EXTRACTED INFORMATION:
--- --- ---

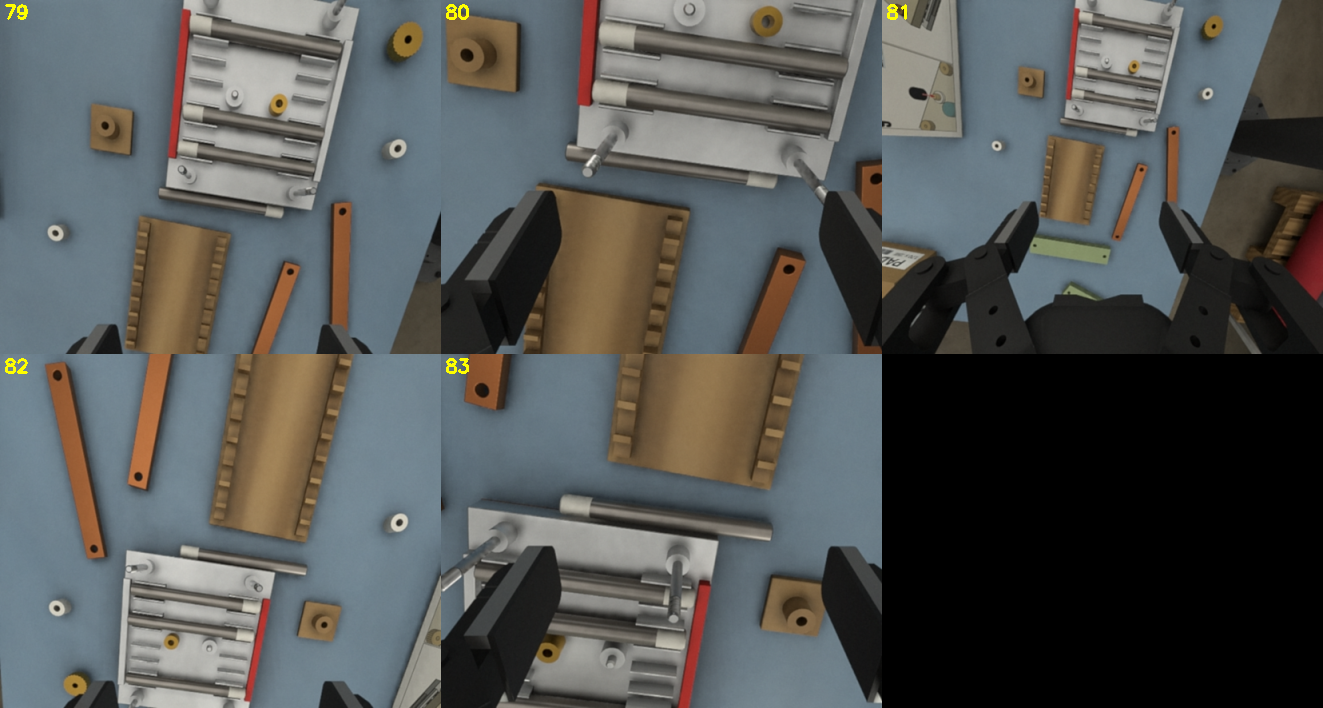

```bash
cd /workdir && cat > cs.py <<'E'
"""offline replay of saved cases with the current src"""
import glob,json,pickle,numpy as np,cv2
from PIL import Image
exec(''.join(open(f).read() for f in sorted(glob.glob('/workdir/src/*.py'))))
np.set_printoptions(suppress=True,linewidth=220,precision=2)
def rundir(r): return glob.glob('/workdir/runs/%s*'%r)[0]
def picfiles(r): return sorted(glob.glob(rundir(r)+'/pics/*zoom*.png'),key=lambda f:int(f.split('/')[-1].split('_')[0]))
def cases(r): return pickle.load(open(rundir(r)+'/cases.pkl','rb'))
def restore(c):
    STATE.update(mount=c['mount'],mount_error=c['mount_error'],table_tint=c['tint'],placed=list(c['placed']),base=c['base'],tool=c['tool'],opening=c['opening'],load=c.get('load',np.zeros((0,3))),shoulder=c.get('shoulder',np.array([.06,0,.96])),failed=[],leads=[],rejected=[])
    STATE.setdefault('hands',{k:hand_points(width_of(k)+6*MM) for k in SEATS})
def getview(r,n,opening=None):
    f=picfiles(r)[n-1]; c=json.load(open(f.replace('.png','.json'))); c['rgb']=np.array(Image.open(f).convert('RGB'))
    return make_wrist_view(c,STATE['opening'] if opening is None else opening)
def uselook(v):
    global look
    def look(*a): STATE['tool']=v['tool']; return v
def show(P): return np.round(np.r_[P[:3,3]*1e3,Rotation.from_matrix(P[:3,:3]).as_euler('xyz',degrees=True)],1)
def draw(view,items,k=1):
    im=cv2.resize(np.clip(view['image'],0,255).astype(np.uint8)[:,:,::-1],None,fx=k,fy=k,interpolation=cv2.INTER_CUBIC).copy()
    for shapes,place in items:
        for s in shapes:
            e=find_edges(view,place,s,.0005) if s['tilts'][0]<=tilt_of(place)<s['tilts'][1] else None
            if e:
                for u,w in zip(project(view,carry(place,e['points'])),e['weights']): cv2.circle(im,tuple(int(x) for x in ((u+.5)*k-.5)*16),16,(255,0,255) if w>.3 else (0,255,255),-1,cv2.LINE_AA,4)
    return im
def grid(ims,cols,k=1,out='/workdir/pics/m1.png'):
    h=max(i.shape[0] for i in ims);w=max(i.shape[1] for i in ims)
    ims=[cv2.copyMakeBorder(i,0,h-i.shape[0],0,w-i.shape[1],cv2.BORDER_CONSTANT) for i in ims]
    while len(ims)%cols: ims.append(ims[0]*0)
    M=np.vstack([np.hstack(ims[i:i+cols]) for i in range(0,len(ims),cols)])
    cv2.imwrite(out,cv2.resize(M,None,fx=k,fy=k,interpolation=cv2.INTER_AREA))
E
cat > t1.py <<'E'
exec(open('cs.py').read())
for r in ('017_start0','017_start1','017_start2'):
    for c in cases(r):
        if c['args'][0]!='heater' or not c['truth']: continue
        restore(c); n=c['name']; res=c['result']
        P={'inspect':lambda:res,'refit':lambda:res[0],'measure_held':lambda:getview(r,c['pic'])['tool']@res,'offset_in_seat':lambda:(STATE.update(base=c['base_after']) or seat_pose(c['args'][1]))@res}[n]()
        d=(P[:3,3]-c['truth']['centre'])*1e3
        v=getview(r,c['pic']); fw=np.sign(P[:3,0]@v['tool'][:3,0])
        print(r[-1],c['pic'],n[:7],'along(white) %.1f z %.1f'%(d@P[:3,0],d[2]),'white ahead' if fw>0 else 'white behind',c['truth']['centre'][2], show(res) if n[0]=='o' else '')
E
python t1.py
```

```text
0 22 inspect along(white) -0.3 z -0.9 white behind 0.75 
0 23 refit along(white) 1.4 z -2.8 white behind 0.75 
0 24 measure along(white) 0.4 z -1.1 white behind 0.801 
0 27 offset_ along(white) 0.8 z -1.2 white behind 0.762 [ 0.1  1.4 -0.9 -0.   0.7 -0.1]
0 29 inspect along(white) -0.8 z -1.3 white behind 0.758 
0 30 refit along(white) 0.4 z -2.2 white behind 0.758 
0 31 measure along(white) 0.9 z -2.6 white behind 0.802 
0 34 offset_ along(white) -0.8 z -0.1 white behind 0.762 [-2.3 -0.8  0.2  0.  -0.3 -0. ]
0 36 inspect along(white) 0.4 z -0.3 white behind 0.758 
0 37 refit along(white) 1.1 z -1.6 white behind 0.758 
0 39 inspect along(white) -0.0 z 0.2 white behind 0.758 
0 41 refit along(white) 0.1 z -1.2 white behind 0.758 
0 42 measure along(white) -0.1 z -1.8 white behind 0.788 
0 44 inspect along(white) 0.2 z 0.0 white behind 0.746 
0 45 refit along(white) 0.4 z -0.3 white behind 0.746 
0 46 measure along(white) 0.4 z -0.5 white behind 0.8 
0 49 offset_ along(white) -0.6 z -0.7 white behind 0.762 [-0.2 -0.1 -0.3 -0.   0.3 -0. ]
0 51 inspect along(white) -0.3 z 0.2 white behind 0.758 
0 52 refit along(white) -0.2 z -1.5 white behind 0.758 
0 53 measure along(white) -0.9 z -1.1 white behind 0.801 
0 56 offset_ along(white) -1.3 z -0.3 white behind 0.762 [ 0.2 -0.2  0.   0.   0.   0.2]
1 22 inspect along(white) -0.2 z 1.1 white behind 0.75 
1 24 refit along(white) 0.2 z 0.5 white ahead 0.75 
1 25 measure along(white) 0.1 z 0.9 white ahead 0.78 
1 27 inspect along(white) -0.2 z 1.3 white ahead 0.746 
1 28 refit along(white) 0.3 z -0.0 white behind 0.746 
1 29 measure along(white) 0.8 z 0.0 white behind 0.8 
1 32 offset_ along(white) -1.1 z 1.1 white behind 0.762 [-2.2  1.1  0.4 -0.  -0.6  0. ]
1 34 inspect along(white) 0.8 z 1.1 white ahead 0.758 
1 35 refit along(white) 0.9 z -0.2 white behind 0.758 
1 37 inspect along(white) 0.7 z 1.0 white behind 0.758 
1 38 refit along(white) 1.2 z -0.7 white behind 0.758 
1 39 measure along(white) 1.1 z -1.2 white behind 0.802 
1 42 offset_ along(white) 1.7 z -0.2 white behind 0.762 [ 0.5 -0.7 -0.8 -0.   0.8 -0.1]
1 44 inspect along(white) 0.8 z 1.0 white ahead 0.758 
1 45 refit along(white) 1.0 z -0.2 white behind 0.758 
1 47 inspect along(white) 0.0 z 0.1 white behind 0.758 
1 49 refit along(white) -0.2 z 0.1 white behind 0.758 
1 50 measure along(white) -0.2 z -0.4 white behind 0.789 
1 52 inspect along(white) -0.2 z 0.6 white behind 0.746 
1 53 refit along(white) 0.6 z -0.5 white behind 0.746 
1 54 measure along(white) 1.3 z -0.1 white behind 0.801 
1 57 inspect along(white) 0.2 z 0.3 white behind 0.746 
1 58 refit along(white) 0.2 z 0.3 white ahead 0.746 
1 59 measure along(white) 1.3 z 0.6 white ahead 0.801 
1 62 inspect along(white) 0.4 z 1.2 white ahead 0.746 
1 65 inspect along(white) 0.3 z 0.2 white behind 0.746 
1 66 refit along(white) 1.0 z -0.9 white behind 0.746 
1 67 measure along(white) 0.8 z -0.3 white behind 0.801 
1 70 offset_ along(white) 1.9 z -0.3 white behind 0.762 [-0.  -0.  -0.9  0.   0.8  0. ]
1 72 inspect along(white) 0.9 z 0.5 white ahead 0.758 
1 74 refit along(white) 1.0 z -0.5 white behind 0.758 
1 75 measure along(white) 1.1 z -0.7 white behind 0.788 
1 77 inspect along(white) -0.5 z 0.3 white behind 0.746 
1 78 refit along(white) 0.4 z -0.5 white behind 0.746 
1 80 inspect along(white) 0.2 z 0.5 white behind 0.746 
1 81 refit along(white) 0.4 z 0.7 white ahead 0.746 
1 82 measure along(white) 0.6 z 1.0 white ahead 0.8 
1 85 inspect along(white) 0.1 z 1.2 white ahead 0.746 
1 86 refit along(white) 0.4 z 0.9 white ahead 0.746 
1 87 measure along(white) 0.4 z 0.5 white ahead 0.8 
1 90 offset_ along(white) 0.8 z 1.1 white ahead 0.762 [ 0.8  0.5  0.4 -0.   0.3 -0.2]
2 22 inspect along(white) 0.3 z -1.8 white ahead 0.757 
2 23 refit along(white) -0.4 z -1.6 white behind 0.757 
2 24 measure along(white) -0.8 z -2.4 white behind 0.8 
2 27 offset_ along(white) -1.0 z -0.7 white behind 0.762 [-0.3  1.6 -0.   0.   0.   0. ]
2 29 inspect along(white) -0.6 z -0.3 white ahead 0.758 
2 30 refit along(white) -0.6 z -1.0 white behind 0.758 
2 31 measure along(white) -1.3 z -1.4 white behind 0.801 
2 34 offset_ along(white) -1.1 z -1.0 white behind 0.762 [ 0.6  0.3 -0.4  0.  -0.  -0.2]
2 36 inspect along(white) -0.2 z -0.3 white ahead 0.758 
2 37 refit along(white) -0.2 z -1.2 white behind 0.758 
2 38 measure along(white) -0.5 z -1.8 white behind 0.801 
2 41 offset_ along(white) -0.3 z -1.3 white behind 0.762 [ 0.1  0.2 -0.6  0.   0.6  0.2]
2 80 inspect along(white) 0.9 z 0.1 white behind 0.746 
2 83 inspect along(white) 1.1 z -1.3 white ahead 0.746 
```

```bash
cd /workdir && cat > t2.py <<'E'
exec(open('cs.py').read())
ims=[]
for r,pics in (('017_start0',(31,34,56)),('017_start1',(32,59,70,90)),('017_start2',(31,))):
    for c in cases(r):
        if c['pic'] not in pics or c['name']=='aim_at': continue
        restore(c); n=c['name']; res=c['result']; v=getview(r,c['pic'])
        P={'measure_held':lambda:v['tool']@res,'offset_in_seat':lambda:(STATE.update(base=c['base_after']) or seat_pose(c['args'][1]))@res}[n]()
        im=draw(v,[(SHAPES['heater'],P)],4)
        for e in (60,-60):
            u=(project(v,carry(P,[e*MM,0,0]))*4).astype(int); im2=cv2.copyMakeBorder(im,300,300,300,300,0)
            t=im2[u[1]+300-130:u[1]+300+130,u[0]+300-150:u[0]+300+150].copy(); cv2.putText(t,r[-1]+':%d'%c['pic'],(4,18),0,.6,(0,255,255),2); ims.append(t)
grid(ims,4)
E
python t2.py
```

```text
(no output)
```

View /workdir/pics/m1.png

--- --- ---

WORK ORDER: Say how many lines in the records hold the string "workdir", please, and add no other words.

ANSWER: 6